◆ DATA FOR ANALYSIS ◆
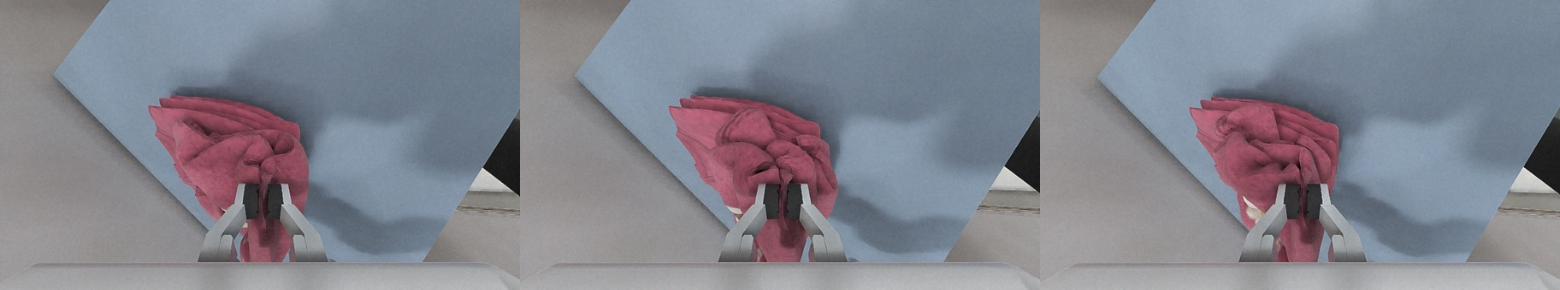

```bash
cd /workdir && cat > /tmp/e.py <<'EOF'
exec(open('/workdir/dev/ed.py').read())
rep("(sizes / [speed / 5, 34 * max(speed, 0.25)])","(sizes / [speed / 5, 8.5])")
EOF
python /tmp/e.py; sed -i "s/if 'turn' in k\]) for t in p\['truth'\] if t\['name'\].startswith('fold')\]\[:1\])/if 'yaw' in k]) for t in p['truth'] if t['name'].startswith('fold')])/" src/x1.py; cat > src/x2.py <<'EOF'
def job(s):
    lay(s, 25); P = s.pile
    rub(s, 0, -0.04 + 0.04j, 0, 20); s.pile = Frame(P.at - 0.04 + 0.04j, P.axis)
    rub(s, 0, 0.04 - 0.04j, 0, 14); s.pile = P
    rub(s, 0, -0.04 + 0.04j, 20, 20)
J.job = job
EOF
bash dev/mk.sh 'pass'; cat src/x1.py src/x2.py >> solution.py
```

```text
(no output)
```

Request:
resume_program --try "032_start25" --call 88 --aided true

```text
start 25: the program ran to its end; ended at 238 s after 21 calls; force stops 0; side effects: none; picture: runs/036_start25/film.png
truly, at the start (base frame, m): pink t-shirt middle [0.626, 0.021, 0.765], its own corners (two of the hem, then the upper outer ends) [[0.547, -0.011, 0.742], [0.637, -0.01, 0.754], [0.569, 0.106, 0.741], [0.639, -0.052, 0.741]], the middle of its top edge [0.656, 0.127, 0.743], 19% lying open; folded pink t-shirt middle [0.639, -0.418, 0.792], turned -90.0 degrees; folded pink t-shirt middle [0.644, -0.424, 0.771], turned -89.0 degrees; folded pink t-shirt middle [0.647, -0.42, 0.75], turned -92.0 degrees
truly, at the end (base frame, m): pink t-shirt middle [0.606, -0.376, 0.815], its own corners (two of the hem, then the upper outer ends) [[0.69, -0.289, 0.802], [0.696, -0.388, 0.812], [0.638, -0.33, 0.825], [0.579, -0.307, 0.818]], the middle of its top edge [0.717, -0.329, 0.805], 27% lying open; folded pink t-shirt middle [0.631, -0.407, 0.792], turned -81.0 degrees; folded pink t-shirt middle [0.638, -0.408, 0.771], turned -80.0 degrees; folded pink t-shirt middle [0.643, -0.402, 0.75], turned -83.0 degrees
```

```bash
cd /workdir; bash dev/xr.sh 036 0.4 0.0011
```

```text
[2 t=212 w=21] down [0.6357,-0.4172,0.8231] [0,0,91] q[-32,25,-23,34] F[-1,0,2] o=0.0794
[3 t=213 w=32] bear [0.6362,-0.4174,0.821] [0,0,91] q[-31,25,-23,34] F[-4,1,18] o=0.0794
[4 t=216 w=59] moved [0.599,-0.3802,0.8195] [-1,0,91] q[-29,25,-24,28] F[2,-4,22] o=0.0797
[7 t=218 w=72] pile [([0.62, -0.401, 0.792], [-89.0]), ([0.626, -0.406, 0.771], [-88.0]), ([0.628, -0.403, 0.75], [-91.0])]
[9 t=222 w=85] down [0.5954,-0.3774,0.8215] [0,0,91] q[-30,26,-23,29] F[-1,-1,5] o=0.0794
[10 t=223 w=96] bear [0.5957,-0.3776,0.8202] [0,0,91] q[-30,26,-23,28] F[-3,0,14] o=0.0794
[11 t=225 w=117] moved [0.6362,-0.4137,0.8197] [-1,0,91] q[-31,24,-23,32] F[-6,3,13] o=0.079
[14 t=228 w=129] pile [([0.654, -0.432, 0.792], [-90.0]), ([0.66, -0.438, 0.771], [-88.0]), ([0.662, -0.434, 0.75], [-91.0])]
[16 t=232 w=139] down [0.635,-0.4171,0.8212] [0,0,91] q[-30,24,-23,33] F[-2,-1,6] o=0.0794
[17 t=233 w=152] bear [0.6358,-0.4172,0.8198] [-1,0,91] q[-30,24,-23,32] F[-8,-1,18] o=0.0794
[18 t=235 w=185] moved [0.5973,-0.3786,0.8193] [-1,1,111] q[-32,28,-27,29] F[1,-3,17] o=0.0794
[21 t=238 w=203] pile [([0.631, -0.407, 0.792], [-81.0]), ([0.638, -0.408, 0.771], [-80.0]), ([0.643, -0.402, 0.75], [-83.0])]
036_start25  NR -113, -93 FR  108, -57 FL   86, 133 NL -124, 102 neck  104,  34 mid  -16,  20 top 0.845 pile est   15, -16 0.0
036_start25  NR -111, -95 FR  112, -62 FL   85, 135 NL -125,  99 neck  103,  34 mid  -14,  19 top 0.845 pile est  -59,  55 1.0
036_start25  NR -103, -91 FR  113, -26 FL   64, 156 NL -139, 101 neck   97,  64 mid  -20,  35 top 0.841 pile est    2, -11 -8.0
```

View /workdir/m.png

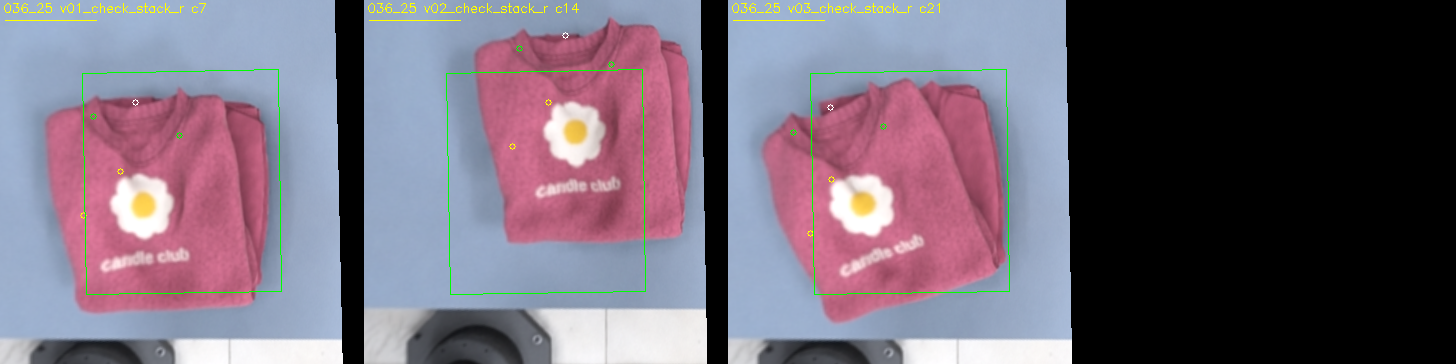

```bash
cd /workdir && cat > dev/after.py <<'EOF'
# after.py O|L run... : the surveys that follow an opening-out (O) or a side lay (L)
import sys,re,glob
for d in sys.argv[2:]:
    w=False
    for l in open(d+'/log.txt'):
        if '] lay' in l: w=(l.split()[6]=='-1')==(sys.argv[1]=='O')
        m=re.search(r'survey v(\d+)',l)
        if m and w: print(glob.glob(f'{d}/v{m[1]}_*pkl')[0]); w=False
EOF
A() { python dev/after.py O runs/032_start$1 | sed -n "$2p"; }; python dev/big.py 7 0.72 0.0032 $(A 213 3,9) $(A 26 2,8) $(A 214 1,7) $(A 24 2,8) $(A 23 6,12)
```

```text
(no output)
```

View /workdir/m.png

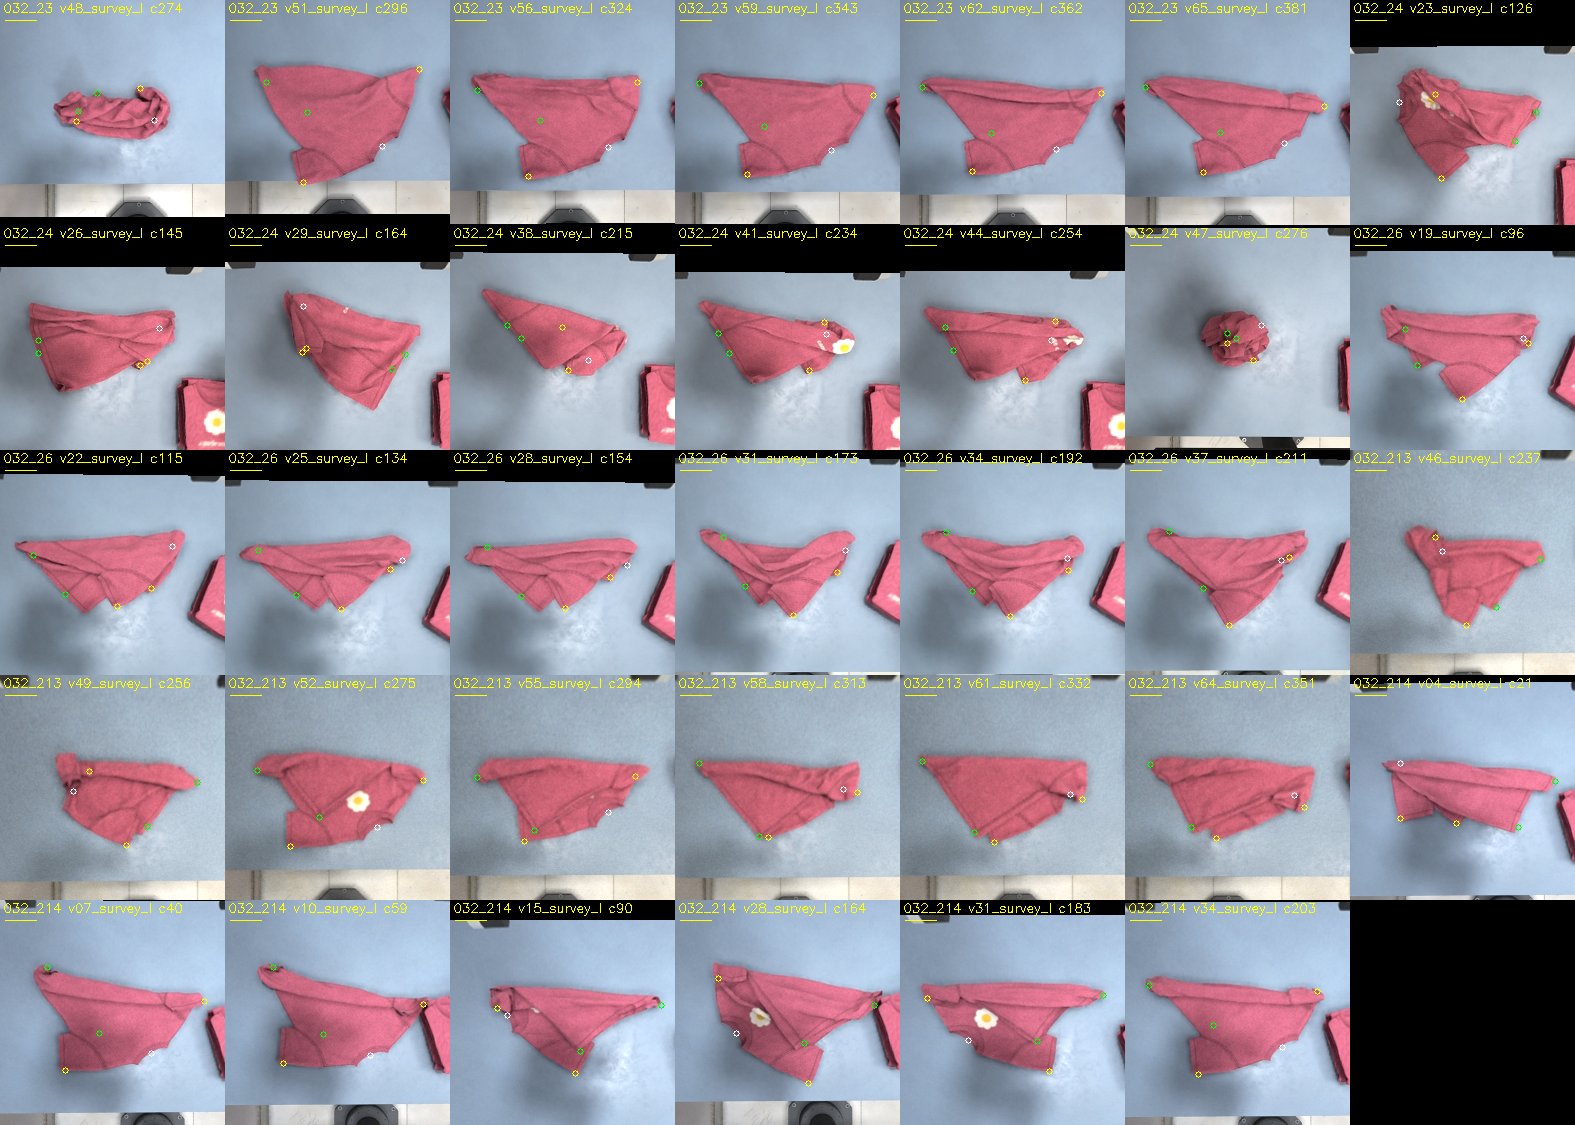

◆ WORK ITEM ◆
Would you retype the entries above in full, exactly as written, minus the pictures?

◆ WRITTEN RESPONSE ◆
```bash
cd /workdir && cat > /tmp/e.py <<'EOF'
exec(open('/workdir/dev/ed.py').read())
rep("(sizes / [speed / 5, 34 * max(speed, 0.25)])","(sizes / [speed / 5, 8.5])")
EOF
python /tmp/e.py; sed -i "s/if 'turn' in k\]) for t in p\['truth'\] if t\['name'\].startswith('fold')\]\[:1\])/if 'yaw' in k]) for t in p['truth'] if t['name'].startswith('fold')])/" src/x1.py; cat > src/x2.py <<'EOF'
def job(s):
    lay(s, 25); P = s.pile
    rub(s, 0, -0.04 + 0.04j, 0, 20); s.pile = Frame(P.at - 0.04 + 0.04j, P.axis)
    rub(s, 0, 0.04 - 0.04j, 0, 14); s.pile = P
    rub(s, 0, -0.04 + 0.04j, 20, 20)
J.job = job
EOF
bash dev/mk.sh 'pass'; cat src/x1.py src/x2.py >> solution.py
```

```text
(no output)
```

Request:
resume_program --try "032_start25" --call 88 --aided true

```text
start 25: the program ran to its end; ended at 238 s after 21 calls; force stops 0; side effects: none; picture: runs/036_start25/film.png
truly, at the start (base frame, m): pink t-shirt middle [0.626, 0.021, 0.765], its own corners (two of the hem, then the upper outer ends) [[0.547, -0.011, 0.742], [0.637, -0.01, 0.754], [0.569, 0.106, 0.741], [0.639, -0.052, 0.741]], the middle of its top edge [0.656, 0.127, 0.743], 19% lying open; folded pink t-shirt middle [0.639, -0.418, 0.792], turned -90.0 degrees; folded pink t-shirt middle [0.644, -0.424, 0.771], turned -89.0 degrees; folded pink t-shirt middle [0.647, -0.42, 0.75], turned -92.0 degrees
truly, at the end (base frame, m): pink t-shirt middle [0.606, -0.376, 0.815], its own corners (two of the hem, then the upper outer ends) [[0.69, -0.289, 0.802], [0.696, -0.388, 0.812], [0.638, -0.33, 0.825], [0.579, -0.307, 0.818]], the middle of its top edge [0.717, -0.329, 0.805], 27% lying open; folded pink t-shirt middle [0.631, -0.407, 0.792], turned -81.0 degrees; folded pink t-shirt middle [0.638, -0.408, 0.771], turned -80.0 degrees; folded pink t-shirt middle [0.643, -0.402, 0.75], turned -83.0 degrees
```

```bash
cd /workdir; bash dev/xr.sh 036 0.4 0.0011
```

```text
[2 t=212 w=21] down [0.6357,-0.4172,0.8231] [0,0,91] q[-32,25,-23,34] F[-1,0,2] o=0.0794
[3 t=213 w=32] bear [0.6362,-0.4174,0.821] [0,0,91] q[-31,25,-23,34] F[-4,1,18] o=0.0794
[4 t=216 w=59] moved [0.599,-0.3802,0.8195] [-1,0,91] q[-29,25,-24,28] F[2,-4,22] o=0.0797
[7 t=218 w=72] pile [([0.62, -0.401, 0.792], [-89.0]), ([0.626, -0.406, 0.771], [-88.0]), ([0.628, -0.403, 0.75], [-91.0])]
[9 t=222 w=85] down [0.5954,-0.3774,0.8215] [0,0,91] q[-30,26,-23,29] F[-1,-1,5] o=0.0794
[10 t=223 w=96] bear [0.5957,-0.3776,0.8202] [0,0,91] q[-30,26,-23,28] F[-3,0,14] o=0.0794
[11 t=225 w=117] moved [0.6362,-0.4137,0.8197] [-1,0,91] q[-31,24,-23,32] F[-6,3,13] o=0.079
[14 t=228 w=129] pile [([0.654, -0.432, 0.792], [-90.0]), ([0.66, -0.438, 0.771], [-88.0]), ([0.662, -0.434, 0.75], [-91.0])]
[16 t=232 w=139] down [0.635,-0.4171,0.8212] [0,0,91] q[-30,24,-23,33] F[-2,-1,6] o=0.0794
[17 t=233 w=152] bear [0.6358,-0.4172,0.8198] [-1,0,91] q[-30,24,-23,32] F[-8,-1,18] o=0.0794
[18 t=235 w=185] moved [0.5973,-0.3786,0.8193] [-1,1,111] q[-32,28,-27,29] F[1,-3,17] o=0.0794
[21 t=238 w=203] pile [([0.631, -0.407, 0.792], [-81.0]), ([0.638, -0.408, 0.771], [-80.0]), ([0.643, -0.402, 0.75], [-83.0])]
036_start25  NR -113, -93 FR  108, -57 FL   86, 133 NL -124, 102 neck  104,  34 mid  -16,  20 top 0.845 pile est   15, -16 0.0
036_start25  NR -111, -95 FR  112, -62 FL   85, 135 NL -125,  99 neck  103,  34 mid  -14,  19 top 0.845 pile est  -59,  55 1.0
036_start25  NR -103, -91 FR  113, -26 FL   64, 156 NL -139, 101 neck   97,  64 mid  -20,  35 top 0.841 pile est    2, -11 -8.0
```

View /workdir/m.png


```bash
cd /workdir && cat > dev/after.py <<'EOF'
# after.py O|L run... : the surveys that follow an opening-out (O) or a side lay (L)
import sys,re,glob
for d in sys.argv[2:]:
    w=False
    for l in open(d+'/log.txt'):
        if '] lay' in l: w=(l.split()[6]=='-1')==(sys.argv[1]=='O')
        m=re.search(r'survey v(\d+)',l)
        if m and w: print(glob.glob(f'{d}/v{m[1]}_*pkl')[0]); w=False
EOF
A() { python dev/after.py O runs/032_start$1 | sed -n "$2p"; }; python dev/big.py 7 0.72 0.0032 $(A 213 3,9) $(A 26 2,8) $(A 214 1,7) $(A 24 2,8) $(A 23 6,12)
```

```text
(no output)
```

View /workdir/m.png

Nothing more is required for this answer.